Justice Lamer’s judgments were unlikely to earn him accolades from the person on the street. He routinely championed the rights of those suspected or accused of criminal wrongdoing, staking out positions that would likely be met with considerable skepticism by most Canadians. There are a great many examples of this:

  • R v Vaillancourt, [1987] 2 SCR 636 and R v Martineau, [1990] 2 SCR 633 (holding that the felony murder provisions violated section 7 of the Charter, and requiring subjective foresight of death as a minimum mens rea requirement for murder);
  • R v Collins[1987] 1 SCR 265 (creating an analytical framework for both sections 8 and 24(2) of the Charter – in the case of the latter, developing criteria that led to the almost automatic exclusion of so-called “conscripted” (i.e. self-incriminatory) evidence obtained as a result of a Charter violation);
  • R v Manninen, [1987] 1 SCR 1233, R v Brydges[1990] 1 SCR 190, R v Bartle, [1994] 3 SCR 173 (recognizing robust protection for the right to counsel guaranteed by s. 10(b) of the Charter, including a duty to refrain from eliciting information from an individual who has asserted the right but who has not yet spoken to counsel, as well as imposing a duty on police to appraise those detained or arrested about the services available in the jurisdiction for the provision of free and immediate legal advice);
  • R v Swain, [1991] 1 SCR 933 (holding that the Crown could not raise an accused’s alleged insanity over his objections unless and until it proved factual guilt & invalidating the section in the Criminal Code which led to the automatic detention in custody of those found not guilty by reason of insanity without regard to their actual circumstances);

For Justice Lamer the role of the judge was to do what was right, irrespective of whether or not it also happened to be popular.
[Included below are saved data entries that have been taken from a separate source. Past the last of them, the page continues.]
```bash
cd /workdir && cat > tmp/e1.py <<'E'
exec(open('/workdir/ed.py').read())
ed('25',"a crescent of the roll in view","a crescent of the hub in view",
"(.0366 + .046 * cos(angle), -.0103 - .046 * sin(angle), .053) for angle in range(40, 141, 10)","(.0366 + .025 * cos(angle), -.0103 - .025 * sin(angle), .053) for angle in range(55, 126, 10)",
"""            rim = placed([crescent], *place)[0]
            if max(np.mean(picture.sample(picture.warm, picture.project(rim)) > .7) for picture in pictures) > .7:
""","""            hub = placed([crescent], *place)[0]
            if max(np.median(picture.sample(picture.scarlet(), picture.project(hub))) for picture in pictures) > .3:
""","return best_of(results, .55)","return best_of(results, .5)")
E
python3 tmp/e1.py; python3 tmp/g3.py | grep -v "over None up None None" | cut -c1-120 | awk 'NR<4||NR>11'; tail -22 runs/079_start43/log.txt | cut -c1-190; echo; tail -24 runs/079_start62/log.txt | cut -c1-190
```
As he explained to Macleans during a 1998 interview:

Let’s not forget there are no jobs in the world that enjoy our tenure of office. You can’t fire a judge. He can’t be terminated except by both houses of Parliament. The sole justification for that is to make it possible for him to do the unpopular thing, without fear of losing his job, when it’s the right thing to do. You don’t usually need judges to do the popular thing – politicians do it for them.

Beyond his judgments, the great legacy left by Antonio Lamer is the model of judicial independence that he provides for all judges.